Расправив кусочек фланели, на который нашивала ленту, Тесс ответила:
— Юбочку для малышки.
«ДЛЯ МАЛЫШКИ». Голос девушки был таким мягким, нежным. Александр наклонился, чтобы рассмотреть получше. Он смотрел, как ее тонкие пальчики протаскивают иголку с ниткой сквозь ленту и ткань (кажется, это был подол юбки), делая аккуратные, мелкие стежки. Александра охватила вдруг глубокая волна тоски, острой печали по тому, чего он лишился. Ему страстно захотелось того, что однажды уже почти приобрел.
Тесс продолжала:
— Спасибо за ткань. Эта набивная фланель и зеленая лента подойдут как для мальчика, так и для девочки, ведь так?
Мальчик или девочка, Александр не думал об этом, выбирая именно этот цвет. Он предпочел зеленый потому, что был уверен, что у ребенка Тесс будут такие же золотисто-каштановые волосы, как и у нее, и зеленый цвет подойдет как нельзя лучше.
Иголка в руках девушки ярко блестела, отражая солнечный свет, льющийся из окон кухни.
— Должно хватить и на одеяльце, — радостно заметила Тесс.

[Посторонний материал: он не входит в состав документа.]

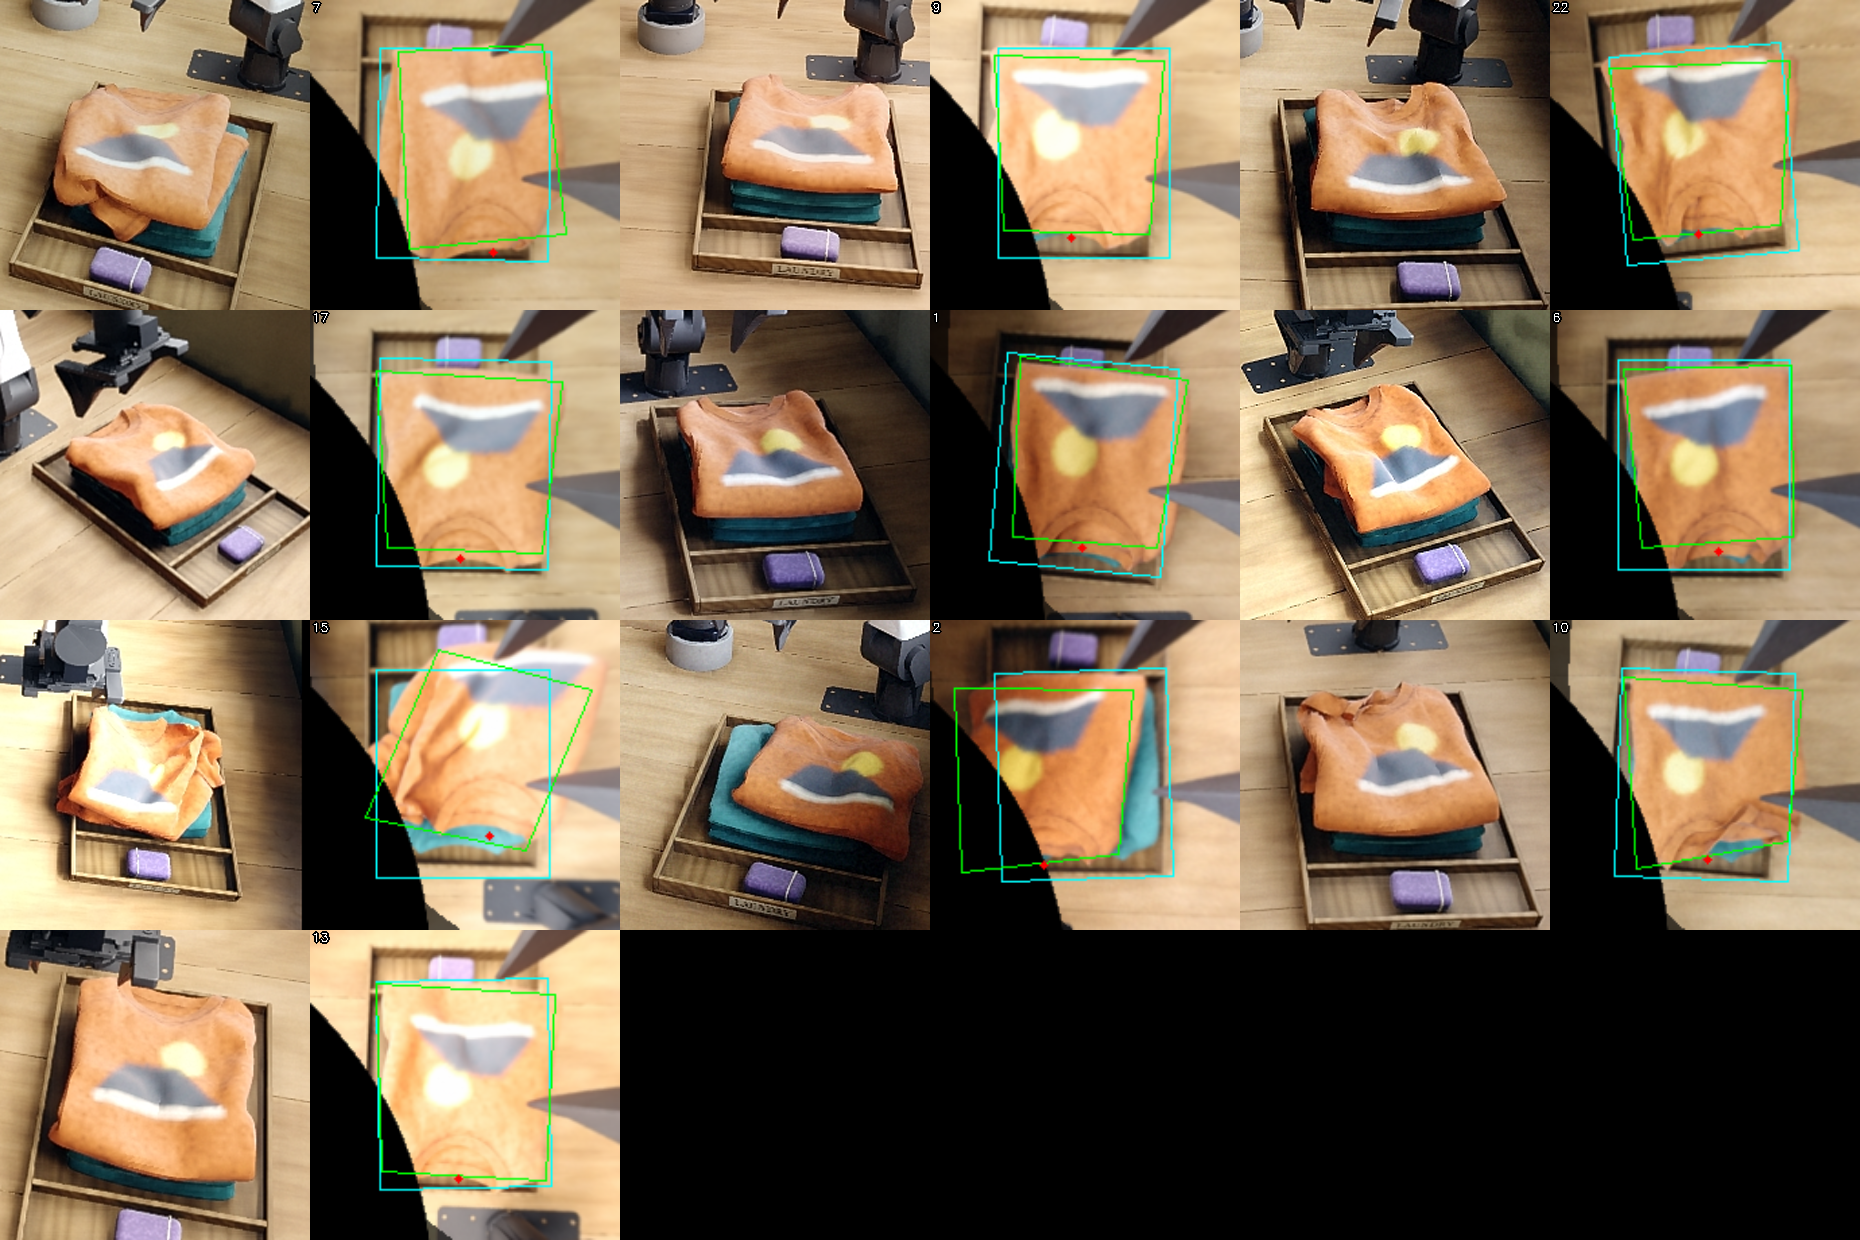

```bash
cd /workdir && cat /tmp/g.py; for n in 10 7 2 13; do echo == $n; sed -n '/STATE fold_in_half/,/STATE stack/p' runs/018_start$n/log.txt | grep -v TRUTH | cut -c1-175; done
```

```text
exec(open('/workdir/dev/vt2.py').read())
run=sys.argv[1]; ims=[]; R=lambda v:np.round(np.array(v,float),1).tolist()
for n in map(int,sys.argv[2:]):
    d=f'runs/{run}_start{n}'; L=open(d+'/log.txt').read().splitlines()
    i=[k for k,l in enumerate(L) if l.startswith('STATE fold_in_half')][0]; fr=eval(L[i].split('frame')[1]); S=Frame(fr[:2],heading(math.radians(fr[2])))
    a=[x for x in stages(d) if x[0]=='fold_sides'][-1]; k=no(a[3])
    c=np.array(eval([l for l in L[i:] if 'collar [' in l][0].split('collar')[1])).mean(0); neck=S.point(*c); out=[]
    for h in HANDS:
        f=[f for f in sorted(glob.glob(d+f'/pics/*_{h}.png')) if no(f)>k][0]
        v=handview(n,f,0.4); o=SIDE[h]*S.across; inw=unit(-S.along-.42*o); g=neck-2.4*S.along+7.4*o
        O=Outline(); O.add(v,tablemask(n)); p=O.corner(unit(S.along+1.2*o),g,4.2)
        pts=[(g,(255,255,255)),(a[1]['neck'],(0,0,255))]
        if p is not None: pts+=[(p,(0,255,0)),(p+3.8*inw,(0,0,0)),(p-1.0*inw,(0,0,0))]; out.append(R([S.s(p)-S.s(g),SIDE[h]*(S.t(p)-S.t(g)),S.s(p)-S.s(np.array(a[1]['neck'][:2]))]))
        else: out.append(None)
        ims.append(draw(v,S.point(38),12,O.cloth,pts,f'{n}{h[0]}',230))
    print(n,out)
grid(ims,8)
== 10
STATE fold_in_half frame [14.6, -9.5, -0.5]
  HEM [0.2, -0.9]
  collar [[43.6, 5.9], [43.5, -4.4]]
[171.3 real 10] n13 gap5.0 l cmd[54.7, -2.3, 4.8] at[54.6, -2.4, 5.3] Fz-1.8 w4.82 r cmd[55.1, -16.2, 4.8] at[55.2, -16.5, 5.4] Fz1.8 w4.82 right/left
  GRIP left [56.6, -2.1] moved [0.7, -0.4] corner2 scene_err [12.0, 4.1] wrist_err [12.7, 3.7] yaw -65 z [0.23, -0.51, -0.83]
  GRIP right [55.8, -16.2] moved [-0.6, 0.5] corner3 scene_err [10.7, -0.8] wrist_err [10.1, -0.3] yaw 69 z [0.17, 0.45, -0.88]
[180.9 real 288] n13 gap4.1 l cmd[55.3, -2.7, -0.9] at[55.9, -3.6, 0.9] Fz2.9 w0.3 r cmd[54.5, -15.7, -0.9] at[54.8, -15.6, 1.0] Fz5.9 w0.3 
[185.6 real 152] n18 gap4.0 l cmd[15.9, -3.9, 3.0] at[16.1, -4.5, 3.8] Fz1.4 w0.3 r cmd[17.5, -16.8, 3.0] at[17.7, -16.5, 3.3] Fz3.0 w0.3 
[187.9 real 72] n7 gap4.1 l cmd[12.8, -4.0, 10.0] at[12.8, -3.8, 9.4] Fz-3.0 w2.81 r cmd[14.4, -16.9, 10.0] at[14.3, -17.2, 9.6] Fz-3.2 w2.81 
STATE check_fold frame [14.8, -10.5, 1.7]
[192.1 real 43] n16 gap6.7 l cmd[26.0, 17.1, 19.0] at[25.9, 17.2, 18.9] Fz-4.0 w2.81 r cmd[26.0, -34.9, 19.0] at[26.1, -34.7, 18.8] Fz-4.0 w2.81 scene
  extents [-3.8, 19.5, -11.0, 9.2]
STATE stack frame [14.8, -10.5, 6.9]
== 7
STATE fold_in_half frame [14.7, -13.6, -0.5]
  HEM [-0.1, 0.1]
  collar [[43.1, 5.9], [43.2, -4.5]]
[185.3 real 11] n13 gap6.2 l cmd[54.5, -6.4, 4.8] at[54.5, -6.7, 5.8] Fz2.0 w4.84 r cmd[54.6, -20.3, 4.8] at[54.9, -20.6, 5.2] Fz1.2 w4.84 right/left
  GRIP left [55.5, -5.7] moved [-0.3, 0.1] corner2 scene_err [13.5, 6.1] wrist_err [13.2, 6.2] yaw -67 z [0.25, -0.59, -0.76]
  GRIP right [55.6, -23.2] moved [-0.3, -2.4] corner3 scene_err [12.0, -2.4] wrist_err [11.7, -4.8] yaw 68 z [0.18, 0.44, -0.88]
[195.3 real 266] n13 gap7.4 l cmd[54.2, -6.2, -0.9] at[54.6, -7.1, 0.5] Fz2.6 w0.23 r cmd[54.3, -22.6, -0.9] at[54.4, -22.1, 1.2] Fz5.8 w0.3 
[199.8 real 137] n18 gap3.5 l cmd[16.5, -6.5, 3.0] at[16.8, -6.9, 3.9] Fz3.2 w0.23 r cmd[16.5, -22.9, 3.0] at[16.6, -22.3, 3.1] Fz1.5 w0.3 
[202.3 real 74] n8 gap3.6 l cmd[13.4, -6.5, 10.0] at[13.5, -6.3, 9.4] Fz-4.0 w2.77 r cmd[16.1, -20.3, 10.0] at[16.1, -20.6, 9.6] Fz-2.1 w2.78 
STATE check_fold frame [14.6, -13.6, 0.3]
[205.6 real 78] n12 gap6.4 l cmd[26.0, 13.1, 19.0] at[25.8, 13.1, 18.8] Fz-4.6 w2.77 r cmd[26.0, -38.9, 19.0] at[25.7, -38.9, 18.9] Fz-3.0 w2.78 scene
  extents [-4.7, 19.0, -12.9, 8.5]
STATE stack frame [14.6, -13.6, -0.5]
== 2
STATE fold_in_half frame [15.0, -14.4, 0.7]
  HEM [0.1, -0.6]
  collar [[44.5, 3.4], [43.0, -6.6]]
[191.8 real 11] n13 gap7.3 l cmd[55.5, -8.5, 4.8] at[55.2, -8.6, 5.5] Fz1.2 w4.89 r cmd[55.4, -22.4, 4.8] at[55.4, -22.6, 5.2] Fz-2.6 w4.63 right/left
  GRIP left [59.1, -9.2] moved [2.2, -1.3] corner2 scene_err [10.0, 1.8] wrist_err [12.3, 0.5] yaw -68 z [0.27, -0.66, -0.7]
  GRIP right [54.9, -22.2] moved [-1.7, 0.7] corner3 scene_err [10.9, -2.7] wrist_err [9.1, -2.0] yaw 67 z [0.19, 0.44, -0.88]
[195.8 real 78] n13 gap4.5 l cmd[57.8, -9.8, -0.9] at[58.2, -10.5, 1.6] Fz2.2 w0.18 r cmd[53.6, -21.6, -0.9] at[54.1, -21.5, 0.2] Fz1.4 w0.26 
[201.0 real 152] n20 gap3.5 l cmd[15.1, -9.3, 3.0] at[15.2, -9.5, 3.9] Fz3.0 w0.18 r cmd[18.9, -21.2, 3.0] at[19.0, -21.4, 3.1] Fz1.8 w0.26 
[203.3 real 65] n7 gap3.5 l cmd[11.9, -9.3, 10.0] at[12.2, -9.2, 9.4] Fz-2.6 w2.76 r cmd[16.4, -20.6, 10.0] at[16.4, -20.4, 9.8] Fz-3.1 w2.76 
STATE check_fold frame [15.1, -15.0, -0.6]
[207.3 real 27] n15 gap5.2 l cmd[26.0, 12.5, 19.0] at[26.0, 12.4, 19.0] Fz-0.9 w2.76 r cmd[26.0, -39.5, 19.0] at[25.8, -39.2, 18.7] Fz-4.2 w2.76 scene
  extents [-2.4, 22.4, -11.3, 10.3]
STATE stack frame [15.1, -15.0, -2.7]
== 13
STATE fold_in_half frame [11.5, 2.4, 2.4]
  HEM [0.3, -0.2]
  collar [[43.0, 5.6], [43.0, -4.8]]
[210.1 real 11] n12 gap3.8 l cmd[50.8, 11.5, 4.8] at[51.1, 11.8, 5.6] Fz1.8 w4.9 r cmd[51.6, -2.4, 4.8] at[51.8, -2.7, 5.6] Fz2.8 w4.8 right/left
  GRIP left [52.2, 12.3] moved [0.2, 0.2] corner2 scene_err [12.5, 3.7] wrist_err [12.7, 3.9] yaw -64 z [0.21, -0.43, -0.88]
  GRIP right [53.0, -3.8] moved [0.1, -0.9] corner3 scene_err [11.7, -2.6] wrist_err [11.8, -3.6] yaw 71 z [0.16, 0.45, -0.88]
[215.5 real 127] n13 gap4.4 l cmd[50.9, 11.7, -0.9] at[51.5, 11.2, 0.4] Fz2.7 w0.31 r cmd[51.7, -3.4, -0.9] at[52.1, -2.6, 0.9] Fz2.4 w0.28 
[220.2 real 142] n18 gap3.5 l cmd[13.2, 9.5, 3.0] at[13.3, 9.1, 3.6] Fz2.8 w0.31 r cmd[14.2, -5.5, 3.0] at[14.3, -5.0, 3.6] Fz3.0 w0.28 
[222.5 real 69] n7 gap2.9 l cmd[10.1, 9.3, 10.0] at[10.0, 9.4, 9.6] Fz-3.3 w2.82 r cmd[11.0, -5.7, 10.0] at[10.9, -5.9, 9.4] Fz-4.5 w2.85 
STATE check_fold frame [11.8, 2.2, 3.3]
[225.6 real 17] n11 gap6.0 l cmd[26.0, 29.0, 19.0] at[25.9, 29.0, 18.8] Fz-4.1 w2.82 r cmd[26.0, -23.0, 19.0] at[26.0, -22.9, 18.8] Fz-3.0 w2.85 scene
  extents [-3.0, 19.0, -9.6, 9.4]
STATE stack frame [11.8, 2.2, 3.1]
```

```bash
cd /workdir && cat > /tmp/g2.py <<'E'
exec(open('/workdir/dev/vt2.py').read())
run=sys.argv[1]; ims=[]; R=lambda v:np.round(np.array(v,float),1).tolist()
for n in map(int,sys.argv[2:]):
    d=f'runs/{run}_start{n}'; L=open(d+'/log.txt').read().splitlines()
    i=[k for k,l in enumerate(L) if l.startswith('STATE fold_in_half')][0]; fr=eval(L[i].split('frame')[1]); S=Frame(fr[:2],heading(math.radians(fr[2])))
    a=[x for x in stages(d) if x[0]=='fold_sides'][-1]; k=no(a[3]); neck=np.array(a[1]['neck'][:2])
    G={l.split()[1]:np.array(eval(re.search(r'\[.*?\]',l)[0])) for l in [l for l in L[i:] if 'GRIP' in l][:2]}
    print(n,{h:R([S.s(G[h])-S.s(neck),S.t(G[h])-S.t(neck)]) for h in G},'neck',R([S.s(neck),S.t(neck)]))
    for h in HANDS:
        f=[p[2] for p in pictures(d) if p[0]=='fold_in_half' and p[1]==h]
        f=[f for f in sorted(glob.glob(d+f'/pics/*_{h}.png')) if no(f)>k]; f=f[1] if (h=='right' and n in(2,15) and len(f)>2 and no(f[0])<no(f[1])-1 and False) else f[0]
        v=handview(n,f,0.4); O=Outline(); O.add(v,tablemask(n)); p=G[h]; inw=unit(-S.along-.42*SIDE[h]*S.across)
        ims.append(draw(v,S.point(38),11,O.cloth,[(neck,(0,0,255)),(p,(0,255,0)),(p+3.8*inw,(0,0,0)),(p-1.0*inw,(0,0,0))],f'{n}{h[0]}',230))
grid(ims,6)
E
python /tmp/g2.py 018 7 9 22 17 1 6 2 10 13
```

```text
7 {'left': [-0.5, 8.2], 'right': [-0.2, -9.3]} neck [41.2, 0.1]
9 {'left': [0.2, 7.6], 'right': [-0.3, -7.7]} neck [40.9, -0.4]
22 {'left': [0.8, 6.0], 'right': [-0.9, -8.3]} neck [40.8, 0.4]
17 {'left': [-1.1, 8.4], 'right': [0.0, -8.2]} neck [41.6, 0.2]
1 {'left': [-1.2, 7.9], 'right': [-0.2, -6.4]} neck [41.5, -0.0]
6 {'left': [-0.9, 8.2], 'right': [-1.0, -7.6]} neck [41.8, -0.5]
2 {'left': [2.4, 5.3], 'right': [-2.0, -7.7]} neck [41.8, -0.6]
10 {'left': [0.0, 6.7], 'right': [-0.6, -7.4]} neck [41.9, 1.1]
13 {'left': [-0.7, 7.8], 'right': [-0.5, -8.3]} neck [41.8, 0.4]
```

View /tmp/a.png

«Одеяльце». Повернувшись, Александр пробормотал что-то рассеянно о ждущей его работе и вышел. Поднимаясь по лестнице, он знал, что его ждет что-то еще, более важное, чем работа. Войдя туда, где он теперь жил, Александр взял ключ от комнат, которыми больше не пользовались, в которых больше не нуждались. Выйдя из своей комнаты, он направился к одной из запертых дверей в конце коридора. Он открыл дверь и вошел в комнату.
Александр хорошо знал, где это стоит. В шкафу, переполненном вещами. Он зашел в маленькую, примыкающую к большой, комнатку. Отодвинув в сторону упакованные ящики и чемоданы, Александр опустился на колени перед деревянной колыбелькой. Он провел рукой по запылившейся резной поверхности, расписанной цветами. Эта колыбель была единственной вещью в доме, которая напоминала о ребенке. Александр раздал все игрушки и детскую одежду, не в силах видеть их в доме. Но с этой колыбелью он расстаться не смог.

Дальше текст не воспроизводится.